Mijke is an 8-month-old baby born in Bloemfontein with a rare disease. She has surprised her family and the doctors by surviving the Treacher Collins Syndrome.
Her 30-year-old Mother Cindy Kotze gave birth to Mijke in May 2015 and soon after, she learned that her child had Treacher Collins syndrome, a condition that affects the development of bones and other tissues of the face.
Treacher Collins Syndrome
Treacher Collins Syndrome is a rare disease that affects 1 in every 50,000 people. It affects the development of the bones around the face. People with Treacher Collins syndrome often have eyes that slant downwards, scanty eyelashes, and an incision in the lower eyelids called an eyelid coloboma.
Some of the affected individuals have additional eye abnormalities that may lead to loss of sight. This condition also has other characteristics like absent, small, or unusually formed ears. Hearing loss may occur in about half of all affected individuals. Hearing loss is caused by deformity in the three small bones in the middle ear, which is supposed to transmit sound, or by underdevelopment of the ear canal due to Treacher Collins Syndrome.
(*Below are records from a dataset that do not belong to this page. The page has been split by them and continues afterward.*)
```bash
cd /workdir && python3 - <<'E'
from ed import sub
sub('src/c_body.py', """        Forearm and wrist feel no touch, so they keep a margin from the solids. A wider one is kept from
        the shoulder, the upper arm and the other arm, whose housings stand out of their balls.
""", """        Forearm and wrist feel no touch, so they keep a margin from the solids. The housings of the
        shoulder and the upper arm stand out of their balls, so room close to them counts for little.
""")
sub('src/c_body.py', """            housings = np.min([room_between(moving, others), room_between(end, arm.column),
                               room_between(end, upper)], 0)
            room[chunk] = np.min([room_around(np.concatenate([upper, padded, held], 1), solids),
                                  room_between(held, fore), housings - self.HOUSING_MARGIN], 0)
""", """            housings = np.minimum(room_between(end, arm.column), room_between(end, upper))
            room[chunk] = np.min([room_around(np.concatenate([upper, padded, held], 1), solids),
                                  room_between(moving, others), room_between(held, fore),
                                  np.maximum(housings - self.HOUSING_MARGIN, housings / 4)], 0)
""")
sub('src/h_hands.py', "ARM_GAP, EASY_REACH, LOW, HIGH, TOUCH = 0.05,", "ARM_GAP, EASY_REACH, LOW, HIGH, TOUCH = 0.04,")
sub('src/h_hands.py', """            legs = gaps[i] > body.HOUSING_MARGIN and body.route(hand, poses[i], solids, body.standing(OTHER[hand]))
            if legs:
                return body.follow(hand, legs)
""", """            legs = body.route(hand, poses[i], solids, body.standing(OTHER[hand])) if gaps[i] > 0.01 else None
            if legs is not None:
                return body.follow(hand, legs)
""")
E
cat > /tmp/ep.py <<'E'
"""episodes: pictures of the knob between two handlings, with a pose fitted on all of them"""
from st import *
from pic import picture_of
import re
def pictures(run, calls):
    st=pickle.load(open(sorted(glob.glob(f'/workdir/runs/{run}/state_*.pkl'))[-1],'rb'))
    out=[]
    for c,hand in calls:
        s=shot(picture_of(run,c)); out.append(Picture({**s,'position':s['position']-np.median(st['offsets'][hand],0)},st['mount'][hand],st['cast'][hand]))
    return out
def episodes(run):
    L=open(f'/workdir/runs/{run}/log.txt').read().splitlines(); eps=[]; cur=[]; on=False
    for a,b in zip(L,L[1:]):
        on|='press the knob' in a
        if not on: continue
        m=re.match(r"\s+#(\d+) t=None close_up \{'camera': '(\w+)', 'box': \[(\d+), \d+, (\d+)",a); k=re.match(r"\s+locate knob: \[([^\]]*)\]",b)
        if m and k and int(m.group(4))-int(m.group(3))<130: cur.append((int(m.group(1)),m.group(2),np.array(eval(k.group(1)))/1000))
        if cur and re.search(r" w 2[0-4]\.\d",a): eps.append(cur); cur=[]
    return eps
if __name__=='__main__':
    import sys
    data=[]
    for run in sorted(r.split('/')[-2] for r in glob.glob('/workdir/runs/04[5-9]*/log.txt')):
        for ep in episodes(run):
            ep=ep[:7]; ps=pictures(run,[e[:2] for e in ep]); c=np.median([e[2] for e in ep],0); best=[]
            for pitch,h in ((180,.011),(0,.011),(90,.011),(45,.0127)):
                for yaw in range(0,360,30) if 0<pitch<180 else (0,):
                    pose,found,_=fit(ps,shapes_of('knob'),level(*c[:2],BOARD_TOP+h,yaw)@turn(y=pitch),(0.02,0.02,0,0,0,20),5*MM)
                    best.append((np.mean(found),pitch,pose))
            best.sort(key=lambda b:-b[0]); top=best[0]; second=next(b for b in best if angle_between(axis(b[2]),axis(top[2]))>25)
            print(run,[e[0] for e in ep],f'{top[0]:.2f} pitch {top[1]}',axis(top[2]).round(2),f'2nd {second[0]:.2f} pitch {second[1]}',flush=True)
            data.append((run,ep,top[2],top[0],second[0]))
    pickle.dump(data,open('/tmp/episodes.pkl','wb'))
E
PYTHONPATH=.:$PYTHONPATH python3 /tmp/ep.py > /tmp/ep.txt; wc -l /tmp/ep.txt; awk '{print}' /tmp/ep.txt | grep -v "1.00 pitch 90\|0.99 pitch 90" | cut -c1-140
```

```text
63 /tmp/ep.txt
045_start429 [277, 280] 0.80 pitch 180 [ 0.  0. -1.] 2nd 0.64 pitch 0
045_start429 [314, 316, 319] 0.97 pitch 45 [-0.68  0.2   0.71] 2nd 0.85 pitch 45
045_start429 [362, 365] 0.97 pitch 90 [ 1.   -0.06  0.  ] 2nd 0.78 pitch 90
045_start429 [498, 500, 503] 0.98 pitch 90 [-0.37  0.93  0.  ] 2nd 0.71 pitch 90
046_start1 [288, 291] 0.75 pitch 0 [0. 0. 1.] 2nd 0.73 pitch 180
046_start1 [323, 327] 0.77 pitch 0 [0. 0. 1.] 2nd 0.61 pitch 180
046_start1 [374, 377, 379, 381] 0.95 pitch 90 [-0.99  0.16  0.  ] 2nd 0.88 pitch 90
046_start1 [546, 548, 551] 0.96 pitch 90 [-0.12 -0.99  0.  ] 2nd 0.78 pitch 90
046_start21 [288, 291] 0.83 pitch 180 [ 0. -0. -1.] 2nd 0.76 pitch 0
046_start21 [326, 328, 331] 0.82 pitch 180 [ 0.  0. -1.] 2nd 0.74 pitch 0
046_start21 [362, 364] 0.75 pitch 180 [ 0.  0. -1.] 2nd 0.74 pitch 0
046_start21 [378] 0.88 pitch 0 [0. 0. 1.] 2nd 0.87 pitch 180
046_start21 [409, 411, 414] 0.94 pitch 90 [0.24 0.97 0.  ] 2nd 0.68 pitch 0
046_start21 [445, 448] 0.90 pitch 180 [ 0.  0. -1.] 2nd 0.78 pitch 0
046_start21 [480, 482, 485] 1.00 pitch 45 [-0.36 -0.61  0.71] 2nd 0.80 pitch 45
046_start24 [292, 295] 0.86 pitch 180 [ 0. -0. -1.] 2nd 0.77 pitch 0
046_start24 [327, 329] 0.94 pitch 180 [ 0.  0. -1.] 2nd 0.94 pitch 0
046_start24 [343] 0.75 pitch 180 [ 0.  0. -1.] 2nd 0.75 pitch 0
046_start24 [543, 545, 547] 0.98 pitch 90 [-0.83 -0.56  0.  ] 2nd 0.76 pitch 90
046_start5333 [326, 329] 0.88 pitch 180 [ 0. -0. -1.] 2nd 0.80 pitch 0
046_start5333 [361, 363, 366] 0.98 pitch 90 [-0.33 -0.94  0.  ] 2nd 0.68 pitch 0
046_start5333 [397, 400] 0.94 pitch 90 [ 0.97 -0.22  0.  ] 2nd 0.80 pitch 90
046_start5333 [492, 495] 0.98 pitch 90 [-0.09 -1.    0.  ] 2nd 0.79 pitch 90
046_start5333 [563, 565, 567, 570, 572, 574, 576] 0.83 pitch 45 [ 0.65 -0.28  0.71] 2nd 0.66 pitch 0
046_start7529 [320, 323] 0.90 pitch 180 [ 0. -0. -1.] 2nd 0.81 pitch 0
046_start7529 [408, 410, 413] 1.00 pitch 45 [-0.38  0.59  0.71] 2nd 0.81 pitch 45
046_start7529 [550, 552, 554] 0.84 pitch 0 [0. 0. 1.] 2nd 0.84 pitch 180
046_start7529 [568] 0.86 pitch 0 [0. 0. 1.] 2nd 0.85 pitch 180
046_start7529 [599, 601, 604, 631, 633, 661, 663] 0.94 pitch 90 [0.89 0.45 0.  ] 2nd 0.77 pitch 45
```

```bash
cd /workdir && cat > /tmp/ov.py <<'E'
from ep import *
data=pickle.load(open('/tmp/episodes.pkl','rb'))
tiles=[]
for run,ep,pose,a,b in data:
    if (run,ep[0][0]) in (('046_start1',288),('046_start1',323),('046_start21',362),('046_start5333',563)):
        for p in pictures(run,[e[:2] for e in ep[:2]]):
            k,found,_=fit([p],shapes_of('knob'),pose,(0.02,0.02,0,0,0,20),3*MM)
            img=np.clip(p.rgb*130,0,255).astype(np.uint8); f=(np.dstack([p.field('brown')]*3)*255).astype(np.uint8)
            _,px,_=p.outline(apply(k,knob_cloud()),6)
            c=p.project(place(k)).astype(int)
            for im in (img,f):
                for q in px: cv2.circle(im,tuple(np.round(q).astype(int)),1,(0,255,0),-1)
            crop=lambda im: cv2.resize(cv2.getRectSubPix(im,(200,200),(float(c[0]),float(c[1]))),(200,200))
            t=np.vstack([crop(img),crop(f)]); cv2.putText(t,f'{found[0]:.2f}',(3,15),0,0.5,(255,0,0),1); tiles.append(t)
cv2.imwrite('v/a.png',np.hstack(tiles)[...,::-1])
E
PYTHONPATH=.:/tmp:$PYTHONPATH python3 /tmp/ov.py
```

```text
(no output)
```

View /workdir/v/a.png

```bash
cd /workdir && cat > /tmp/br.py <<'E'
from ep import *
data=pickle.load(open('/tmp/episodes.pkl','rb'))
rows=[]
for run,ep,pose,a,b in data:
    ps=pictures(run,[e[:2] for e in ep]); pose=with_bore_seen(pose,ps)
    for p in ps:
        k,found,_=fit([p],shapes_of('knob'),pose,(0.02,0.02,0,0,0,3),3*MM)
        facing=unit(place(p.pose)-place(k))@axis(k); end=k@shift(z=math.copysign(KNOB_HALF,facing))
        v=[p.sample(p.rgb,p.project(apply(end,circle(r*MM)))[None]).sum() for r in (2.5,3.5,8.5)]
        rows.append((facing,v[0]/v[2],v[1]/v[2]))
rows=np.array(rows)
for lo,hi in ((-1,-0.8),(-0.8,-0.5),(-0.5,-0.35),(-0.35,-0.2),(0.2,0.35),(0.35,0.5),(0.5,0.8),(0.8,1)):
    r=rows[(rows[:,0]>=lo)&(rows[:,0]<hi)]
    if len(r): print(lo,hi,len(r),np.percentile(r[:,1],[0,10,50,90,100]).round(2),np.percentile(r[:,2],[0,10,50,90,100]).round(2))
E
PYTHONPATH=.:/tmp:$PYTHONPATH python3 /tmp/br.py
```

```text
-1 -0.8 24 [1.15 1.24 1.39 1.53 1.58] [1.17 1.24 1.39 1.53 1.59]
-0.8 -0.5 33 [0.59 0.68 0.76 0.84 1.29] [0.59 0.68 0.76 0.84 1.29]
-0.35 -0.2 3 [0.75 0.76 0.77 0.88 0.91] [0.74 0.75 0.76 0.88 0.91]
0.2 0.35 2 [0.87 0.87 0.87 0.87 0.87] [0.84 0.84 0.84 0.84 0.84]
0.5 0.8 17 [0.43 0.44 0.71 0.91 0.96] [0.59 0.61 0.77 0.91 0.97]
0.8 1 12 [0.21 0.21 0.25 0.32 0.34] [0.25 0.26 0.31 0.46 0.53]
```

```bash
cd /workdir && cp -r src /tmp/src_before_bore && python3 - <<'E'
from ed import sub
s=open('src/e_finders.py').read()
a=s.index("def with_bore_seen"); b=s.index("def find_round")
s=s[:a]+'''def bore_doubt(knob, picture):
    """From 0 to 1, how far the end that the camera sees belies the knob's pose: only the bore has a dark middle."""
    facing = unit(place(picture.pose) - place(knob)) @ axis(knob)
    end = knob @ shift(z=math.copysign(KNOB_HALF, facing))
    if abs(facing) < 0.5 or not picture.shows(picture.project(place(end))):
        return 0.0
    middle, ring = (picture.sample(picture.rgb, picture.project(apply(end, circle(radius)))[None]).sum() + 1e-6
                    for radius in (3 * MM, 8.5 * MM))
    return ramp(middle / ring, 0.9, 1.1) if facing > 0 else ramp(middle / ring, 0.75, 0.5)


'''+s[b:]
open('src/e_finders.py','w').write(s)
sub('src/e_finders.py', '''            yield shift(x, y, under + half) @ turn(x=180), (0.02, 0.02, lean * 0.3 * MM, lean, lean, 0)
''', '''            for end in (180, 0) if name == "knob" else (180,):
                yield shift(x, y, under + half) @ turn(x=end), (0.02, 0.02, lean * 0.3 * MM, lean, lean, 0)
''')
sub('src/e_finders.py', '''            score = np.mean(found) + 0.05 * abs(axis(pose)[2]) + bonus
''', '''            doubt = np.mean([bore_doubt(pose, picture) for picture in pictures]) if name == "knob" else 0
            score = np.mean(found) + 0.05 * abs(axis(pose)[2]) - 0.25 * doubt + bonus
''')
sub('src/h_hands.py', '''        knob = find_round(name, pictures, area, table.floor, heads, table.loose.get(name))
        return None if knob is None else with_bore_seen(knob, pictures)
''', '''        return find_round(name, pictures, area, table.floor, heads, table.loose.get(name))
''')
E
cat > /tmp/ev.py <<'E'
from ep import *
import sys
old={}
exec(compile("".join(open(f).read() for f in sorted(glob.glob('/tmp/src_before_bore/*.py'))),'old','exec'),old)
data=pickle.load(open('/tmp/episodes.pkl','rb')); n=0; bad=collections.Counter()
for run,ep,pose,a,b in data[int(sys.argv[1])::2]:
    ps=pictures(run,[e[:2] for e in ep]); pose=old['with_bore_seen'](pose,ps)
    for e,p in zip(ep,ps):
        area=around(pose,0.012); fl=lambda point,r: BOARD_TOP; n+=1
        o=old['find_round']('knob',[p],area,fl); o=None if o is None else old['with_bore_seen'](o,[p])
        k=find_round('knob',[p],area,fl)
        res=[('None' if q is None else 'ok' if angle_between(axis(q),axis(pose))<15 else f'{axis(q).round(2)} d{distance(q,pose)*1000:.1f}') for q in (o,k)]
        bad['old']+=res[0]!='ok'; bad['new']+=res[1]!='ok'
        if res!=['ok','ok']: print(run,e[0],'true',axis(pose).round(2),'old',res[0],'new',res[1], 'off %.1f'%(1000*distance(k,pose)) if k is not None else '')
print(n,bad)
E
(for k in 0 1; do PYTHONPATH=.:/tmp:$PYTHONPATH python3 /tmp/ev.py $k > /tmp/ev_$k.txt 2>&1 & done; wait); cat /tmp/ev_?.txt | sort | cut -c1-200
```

However, people with Treacher Collins syndrome usually have normal intelligence unlike Down Syndrome. The signs and symptoms of this disorder vary greatly, and they range from almost unnoticeable to severe. Most affected people have underdeveloped facial bones, particularly the cheek bones, and a very small jaw and chin (micrognathia) which gives their faces a weird shape.
Some people with this condition are also born with an opening in the roof of the mouth called a cleft palate. In some extreme cases, underdevelopment of the facial bones may restrict the airway of an affected infant thereby causing potentially life-threatening respiratory problems. This was why the doctors were sceptical about Mijke’s survival.
Doctors warned Kotze that her baby Mijke might not survive her first 24 hours. However, she defied all odds and spent 111 days in the neonatal intensive care unit of the Life Rose Park Hospital in Bloemfontein.
“She is a miracle baby, she made it despite what the doctor said,” Kotze said.
“While I was lying on my bed in hospital, I kept thinking that the doctor might soon come and tell me that my baby had died, but she survived and we can only thank God,” she said.
“I waited more than a month before I was allowed to hold her in my arms. I was scared that if I held her, I would hurt her,” Kotze said.
Mijke can only be fed through a special machine for now. The feeding machine and tubes which cost R3 000 per month are being paid for by an anonymous sponsor. “Mijke refluxes during and after feeds. She also can’t suck or swallow food, and also doesn’t have the ability to take a bottle. Her ears are not fully functional. Her inner ear has formed, but she does not have ear canals”.
“It is impossible at this stage to know how much she hears. She wears a hearing aid and will need implantation done by the age of 4,” said Kotze, she added that Mijke’s hearing implantation operation would cost R220 000.
Soon after Mijke was released from hospital, Kotze had to quit her job to allow her look after the child full time. “It is very stressful because you need to stay awake at all times and I have to attend to her as quickly as possible.” Kotze said her other two children, aged 10 and 5, had been helpful with little Mijke.
Mijke is expected to undergo an operation next month to help the reflux and repair her cleft palate.